Through the Booking Glass
MUSINGS ON LITERATURE.
I used to get my exercise running through the hallways of Hogwarts. I went to school through wardrobes and saw the world through a looking glass. I traveled through time in tree houses. I consumed words as fervently as I ate the food on the table. Emerald princesses, golden compasses, winged horses, dangerous rings. Fire-filled dragons, laboratory dinosaurs, blast-ended skrewts. These were just a few of my favorites things. In many ways, stories became more real to me than my reality.
Now, in my late-twenties and desperately searching for guidance on how to live the life of my dreams, I find myself falling back on fiction. My life is a mishmash of factors: educated as an anthropologist through graduate school, workforce trained in the medical field, inspired by art and music and words and travel and studies of human nature. I search for beauty and happiness and creative outlets as I attempt to link old experiences with new opportunities for a novel career—one that will fulfill me. But between paying rent, hoping for a good tax return, writing cover letters, eating my vegetables, and juggling errands all for the sake of adulting... there are many days in which I search for excuses to escape, where I hunt for hope and distractions between the pages of books. So for better or worse, this tendency to live in literature still defines me.
We all have that friend who reads like they breathe. Who devours each story as if they will never get the chance again. Who finishes the last page and feels a sense of loss, who has to take a moment to let go of the world into which they threw themselves. Who misses storybook friends they made that feel somehow more real than the ones who lived down the block. I’m that friend, at least in phases. Sometimes, I admit, even I will have months where I lack the inspiration to start a new book. Days where it is easier to fall into a Netflix binge rather than the first chapter. And then I will stumble past a bookstore while walking somewhere else, never expecting that through that door I will find Narnia instead of fur coats, and be sucked back in to the infinite worlds within. And each time I change a bit as a person.
Let me explain a bit further. Those of you who read frequently, fervently, passionately, will understand me completely as I say that a good book can change your life. Even a short story or a measly little blog post has the ability to take you by the heart and mind and change you. Perhaps it just improves your mood, maybe it makes you laugh, maybe it makes you cry, maybe it stops your tears, or maybe it completely changes your outlook on life and love and reality. Words can mold your sense of self and perceptions of the world in ways just as tangible as actions. They can be prescribed to cure heartache or fought for to preserve freedom. Many books serve to not only inspire and educate, but to twist understandings and exploit fears. They seduce (sometimes mind, sometimes body, sometimes both) and terrify. They highlight histories that we may rather wish to sweep away. They create new worlds that channel our own. They invert our understandings and develop new universes of comprehension.

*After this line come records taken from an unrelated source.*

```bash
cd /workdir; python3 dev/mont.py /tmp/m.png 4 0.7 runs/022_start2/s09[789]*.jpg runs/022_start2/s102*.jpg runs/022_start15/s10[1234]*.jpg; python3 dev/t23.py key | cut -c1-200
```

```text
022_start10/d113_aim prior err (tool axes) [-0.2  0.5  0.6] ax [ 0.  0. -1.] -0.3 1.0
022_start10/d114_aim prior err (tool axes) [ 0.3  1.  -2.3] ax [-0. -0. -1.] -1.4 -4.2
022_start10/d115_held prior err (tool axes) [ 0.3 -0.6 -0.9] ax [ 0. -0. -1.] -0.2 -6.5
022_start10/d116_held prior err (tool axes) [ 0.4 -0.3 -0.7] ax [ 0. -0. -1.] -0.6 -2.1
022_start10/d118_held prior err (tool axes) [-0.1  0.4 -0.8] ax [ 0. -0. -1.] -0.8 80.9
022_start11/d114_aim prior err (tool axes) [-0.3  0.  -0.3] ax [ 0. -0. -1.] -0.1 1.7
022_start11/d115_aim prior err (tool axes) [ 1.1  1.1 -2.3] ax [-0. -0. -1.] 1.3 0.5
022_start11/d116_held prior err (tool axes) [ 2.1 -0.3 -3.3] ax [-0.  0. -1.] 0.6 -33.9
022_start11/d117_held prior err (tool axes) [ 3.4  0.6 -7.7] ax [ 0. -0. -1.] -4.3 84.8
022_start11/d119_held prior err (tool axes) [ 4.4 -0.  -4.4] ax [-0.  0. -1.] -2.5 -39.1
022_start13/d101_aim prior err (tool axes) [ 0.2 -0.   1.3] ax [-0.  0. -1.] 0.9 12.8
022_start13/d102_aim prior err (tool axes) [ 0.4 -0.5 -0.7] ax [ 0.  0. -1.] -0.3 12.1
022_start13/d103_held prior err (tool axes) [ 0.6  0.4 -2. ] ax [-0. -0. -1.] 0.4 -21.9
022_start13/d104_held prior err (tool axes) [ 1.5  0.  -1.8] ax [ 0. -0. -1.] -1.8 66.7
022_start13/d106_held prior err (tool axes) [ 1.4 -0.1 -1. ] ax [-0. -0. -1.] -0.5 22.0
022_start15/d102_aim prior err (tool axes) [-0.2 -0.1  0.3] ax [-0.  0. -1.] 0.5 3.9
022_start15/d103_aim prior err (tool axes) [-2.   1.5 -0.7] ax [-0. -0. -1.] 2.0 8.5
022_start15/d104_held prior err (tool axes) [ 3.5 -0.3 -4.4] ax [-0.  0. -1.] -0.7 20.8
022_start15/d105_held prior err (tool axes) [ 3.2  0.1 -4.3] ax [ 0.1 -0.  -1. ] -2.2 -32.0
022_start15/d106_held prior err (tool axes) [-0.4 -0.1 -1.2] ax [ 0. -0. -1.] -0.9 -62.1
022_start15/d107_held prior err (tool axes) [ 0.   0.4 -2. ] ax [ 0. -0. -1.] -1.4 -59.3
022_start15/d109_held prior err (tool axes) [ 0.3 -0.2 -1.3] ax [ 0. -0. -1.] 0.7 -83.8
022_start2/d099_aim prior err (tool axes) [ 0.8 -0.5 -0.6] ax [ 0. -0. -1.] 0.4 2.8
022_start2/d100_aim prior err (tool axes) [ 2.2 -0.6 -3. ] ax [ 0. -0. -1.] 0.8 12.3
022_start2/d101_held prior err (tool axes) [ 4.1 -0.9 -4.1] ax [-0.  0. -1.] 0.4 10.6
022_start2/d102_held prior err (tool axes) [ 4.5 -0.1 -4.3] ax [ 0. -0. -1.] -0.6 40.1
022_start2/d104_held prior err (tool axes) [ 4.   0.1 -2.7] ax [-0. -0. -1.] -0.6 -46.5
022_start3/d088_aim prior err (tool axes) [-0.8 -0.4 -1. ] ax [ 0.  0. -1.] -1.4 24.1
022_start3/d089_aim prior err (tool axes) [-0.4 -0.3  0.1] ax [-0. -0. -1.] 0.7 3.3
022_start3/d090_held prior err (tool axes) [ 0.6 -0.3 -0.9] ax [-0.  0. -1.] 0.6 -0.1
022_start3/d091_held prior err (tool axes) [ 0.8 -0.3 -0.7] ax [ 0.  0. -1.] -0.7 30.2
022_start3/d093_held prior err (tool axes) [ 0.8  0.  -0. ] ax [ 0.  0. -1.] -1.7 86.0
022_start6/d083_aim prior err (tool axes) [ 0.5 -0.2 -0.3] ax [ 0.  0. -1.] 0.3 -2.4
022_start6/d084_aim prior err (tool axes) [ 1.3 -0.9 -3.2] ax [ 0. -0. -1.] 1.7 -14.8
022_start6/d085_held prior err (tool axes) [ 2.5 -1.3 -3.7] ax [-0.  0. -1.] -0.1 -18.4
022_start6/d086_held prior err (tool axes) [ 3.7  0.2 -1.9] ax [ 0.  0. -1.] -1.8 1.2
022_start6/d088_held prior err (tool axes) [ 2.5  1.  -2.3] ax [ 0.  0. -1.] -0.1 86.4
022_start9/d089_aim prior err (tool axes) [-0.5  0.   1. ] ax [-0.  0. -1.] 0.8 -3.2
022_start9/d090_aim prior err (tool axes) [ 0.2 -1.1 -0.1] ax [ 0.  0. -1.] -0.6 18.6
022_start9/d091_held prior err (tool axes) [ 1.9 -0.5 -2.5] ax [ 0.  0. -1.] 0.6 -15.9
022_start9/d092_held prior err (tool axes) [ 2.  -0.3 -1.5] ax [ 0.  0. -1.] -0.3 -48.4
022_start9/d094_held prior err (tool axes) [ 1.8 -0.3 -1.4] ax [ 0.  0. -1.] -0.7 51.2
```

To those who don’t read often, or find it boring, or can rarely find a book you like, maybe this sounds dramatic. Or perhaps enticing. Either way, I am a firm believer that in reading, as in so many other things, practice makes perfect. Learning to let literature soak into your being, to allow yourself to open your mind to the impossible, may take concentration and a concerted effort. But sometimes all it takes is one story to stir up a passion. It is a matter of opening your self up to the words and to the story. Too often in school we are made to read more pages than our brain can absorb, to critique every aspect of a book, to read for what’s “in between the lines” rather than to read the story itself and get to the “in between” organically. It removes some of the joy of the process. A story is more than just an assortment of essay topics couched in an introduction, a plot, and a conclusion; it instead is an outpouring of effort, emotion, and thoughts from the author. It is a new understanding, an experience as real as anything.
But I digress. It does not matter if you are in the first group of readers (the addicts) or the second (the unconvinced). My point is this: literature is shaped by the culture it emerges from, but culture can be shaped in vital ways by the literature we create. Our perceptions are changed and our worldviews informed by the books we read. Ever heard of a reference to Big Brother watching over you? Or indeed, just watched the reality show? 1984 is just one exceptional example of how our understanding of government, security, and privacy have become informed by a work of fiction. We are surrounded by imagined words and worlds and phrases that often have a very concrete impact on our lives.
So with these musings, I want to pay homage to the books that have changed my perceptions of reality, highlighted the obvious or not-so-obvious world around me, or simply made me happy. I will continue to report the world around me with literature as my lens as I tell my stories through the booking glass.